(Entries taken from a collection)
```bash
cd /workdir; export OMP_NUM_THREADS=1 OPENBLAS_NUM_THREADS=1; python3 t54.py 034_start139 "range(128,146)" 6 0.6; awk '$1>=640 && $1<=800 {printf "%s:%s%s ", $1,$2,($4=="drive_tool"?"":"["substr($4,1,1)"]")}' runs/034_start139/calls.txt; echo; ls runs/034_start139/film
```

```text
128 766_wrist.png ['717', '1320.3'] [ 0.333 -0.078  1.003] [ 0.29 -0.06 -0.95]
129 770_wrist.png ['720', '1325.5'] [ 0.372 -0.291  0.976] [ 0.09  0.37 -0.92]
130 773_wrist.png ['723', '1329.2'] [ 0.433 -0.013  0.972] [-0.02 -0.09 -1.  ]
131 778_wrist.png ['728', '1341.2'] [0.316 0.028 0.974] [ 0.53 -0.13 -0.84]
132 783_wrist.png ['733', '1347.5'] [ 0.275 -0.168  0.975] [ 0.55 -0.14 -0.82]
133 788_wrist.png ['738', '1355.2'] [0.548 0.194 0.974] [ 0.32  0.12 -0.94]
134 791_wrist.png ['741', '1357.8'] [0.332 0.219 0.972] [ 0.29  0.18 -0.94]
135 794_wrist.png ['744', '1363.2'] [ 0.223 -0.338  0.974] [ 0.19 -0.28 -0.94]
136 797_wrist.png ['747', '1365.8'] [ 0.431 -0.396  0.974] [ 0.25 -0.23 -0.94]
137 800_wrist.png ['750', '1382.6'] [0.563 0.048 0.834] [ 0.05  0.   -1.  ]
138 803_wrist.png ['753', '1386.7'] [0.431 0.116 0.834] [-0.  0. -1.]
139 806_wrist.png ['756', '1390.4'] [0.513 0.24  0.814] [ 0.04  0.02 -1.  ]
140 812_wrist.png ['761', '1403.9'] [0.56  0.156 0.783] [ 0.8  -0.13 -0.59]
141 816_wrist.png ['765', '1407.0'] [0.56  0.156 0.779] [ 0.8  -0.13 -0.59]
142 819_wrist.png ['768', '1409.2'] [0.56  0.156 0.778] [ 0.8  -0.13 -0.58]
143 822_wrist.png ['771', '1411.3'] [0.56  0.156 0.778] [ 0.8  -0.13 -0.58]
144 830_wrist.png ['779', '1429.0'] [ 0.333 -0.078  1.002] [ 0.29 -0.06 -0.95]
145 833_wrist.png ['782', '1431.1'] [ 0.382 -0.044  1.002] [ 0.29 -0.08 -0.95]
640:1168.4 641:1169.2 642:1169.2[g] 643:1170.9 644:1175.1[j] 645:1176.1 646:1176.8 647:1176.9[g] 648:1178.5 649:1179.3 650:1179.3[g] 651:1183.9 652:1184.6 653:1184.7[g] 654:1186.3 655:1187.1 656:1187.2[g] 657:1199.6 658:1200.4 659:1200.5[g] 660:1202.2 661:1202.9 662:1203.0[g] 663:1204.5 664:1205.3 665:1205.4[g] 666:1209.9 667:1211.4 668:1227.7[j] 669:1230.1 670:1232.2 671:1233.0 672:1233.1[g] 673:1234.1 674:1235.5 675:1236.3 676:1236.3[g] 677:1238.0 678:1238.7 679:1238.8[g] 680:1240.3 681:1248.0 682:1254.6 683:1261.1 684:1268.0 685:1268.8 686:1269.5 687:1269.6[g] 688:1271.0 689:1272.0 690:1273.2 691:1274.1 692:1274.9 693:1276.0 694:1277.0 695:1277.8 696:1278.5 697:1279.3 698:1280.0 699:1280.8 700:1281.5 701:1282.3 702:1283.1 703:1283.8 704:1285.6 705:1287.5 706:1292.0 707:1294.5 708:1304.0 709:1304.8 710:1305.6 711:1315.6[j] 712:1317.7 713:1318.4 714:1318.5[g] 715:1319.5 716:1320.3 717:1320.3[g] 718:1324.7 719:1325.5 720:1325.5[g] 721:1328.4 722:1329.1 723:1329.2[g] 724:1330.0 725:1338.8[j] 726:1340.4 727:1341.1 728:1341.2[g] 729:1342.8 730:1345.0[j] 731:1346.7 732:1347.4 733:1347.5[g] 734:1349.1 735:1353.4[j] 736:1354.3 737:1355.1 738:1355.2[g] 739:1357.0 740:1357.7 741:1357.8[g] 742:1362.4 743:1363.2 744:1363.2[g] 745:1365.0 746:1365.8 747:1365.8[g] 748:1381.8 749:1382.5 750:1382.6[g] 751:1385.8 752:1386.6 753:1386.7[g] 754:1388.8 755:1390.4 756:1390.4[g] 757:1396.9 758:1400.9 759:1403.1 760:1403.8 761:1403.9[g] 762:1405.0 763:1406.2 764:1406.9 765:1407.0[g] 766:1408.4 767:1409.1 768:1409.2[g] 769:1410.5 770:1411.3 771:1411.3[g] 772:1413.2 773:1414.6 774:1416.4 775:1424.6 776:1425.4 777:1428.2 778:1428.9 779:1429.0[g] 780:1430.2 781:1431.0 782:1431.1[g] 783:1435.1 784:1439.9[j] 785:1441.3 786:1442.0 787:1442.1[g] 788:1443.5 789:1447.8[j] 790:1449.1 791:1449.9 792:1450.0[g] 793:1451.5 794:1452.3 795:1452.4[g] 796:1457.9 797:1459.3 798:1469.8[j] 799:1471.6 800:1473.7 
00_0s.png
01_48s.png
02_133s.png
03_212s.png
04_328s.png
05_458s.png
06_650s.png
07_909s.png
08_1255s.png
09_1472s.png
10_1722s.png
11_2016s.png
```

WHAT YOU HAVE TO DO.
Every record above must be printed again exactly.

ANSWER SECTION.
```bash
cd /workdir; export OMP_NUM_THREADS=1 OPENBLAS_NUM_THREADS=1; python3 t54.py 034_start139 "range(128,146)" 6 0.6; awk '$1>=640 && $1<=800 {printf "%s:%s%s ", $1,$2,($4=="drive_tool"?"":"["substr($4,1,1)"]")}' runs/034_start139/calls.txt; echo; ls runs/034_start139/film
```

```text
128 766_wrist.png ['717', '1320.3'] [ 0.333 -0.078  1.003] [ 0.29 -0.06 -0.95]
129 770_wrist.png ['720', '1325.5'] [ 0.372 -0.291  0.976] [ 0.09  0.37 -0.92]
130 773_wrist.png ['723', '1329.2'] [ 0.433 -0.013  0.972] [-0.02 -0.09 -1.  ]
131 778_wrist.png ['728', '1341.2'] [0.316 0.028 0.974] [ 0.53 -0.13 -0.84]
132 783_wrist.png ['733', '1347.5'] [ 0.275 -0.168  0.975] [ 0.55 -0.14 -0.82]
133 788_wrist.png ['738', '1355.2'] [0.548 0.194 0.974] [ 0.32  0.12 -0.94]
134 791_wrist.png ['741', '1357.8'] [0.332 0.219 0.972] [ 0.29  0.18 -0.94]
135 794_wrist.png ['744', '1363.2'] [ 0.223 -0.338  0.974] [ 0.19 -0.28 -0.94]
136 797_wrist.png ['747', '1365.8'] [ 0.431 -0.396  0.974] [ 0.25 -0.23 -0.94]
137 800_wrist.png ['750', '1382.6'] [0.563 0.048 0.834] [ 0.05  0.   -1.  ]
138 803_wrist.png ['753', '1386.7'] [0.431 0.116 0.834] [-0.  0. -1.]
139 806_wrist.png ['756', '1390.4'] [0.513 0.24  0.814] [ 0.04  0.02 -1.  ]
140 812_wrist.png ['761', '1403.9'] [0.56  0.156 0.783] [ 0.8  -0.13 -0.59]
141 816_wrist.png ['765', '1407.0'] [0.56  0.156 0.779] [ 0.8  -0.13 -0.59]
142 819_wrist.png ['768', '1409.2'] [0.56  0.156 0.778] [ 0.8  -0.13 -0.58]
143 822_wrist.png ['771', '1411.3'] [0.56  0.156 0.778] [ 0.8  -0.13 -0.58]
144 830_wrist.png ['779', '1429.0'] [ 0.333 -0.078  1.002] [ 0.29 -0.06 -0.95]
145 833_wrist.png ['782', '1431.1'] [ 0.382 -0.044  1.002] [ 0.29 -0.08 -0.95]
640:1168.4 641:1169.2 642:1169.2[g] 643:1170.9 644:1175.1[j] 645:1176.1 646:1176.8 647:1176.9[g] 648:1178.5 649:1179.3 650:1179.3[g] 651:1183.9 652:1184.6 653:1184.7[g] 654:1186.3 655:1187.1 656:1187.2[g] 657:1199.6 658:1200.4 659:1200.5[g] 660:1202.2 661:1202.9 662:1203.0[g] 663:1204.5 664:1205.3 665:1205.4[g] 666:1209.9 667:1211.4 668:1227.7[j] 669:1230.1 670:1232.2 671:1233.0 672:1233.1[g] 673:1234.1 674:1235.5 675:1236.3 676:1236.3[g] 677:1238.0 678:1238.7 679:1238.8[g] 680:1240.3 681:1248.0 682:1254.6 683:1261.1 684:1268.0 685:1268.8 686:1269.5 687:1269.6[g] 688:1271.0 689:1272.0 690:1273.2 691:1274.1 692:1274.9 693:1276.0 694:1277.0 695:1277.8 696:1278.5 697:1279.3 698:1280.0 699:1280.8 700:1281.5 701:1282.3 702:1283.1 703:1283.8 704:1285.6 705:1287.5 706:1292.0 707:1294.5 708:1304.0 709:1304.8 710:1305.6 711:1315.6[j] 712:1317.7 713:1318.4 714:1318.5[g] 715:1319.5 716:1320.3 717:1320.3[g] 718:1324.7 719:1325.5 720:1325.5[g] 721:1328.4 722:1329.1 723:1329.2[g] 724:1330.0 725:1338.8[j] 726:1340.4 727:1341.1 728:1341.2[g] 729:1342.8 730:1345.0[j] 731:1346.7 732:1347.4 733:1347.5[g] 734:1349.1 735:1353.4[j] 736:1354.3 737:1355.1 738:1355.2[g] 739:1357.0 740:1357.7 741:1357.8[g] 742:1362.4 743:1363.2 744:1363.2[g] 745:1365.0 746:1365.8 747:1365.8[g] 748:1381.8 749:1382.5 750:1382.6[g] 751:1385.8 752:1386.6 753:1386.7[g] 754:1388.8 755:1390.4 756:1390.4[g] 757:1396.9 758:1400.9 759:1403.1 760:1403.8 761:1403.9[g] 762:1405.0 763:1406.2 764:1406.9 765:1407.0[g] 766:1408.4 767:1409.1 768:1409.2[g] 769:1410.5 770:1411.3 771:1411.3[g] 772:1413.2 773:1414.6 774:1416.4 775:1424.6 776:1425.4 777:1428.2 778:1428.9 779:1429.0[g] 780:1430.2 781:1431.0 782:1431.1[g] 783:1435.1 784:1439.9[j] 785:1441.3 786:1442.0 787:1442.1[g] 788:1443.5 789:1447.8[j] 790:1449.1 791:1449.9 792:1450.0[g] 793:1451.5 794:1452.3 795:1452.4[g] 796:1457.9 797:1459.3 798:1469.8[j] 799:1471.6 800:1473.7 
00_0s.png
01_48s.png
02_133s.png
03_212s.png
04_328s.png
05_458s.png
06_650s.png
07_909s.png
08_1255s.png
09_1472s.png
10_1722s.png
11_2016s.png
```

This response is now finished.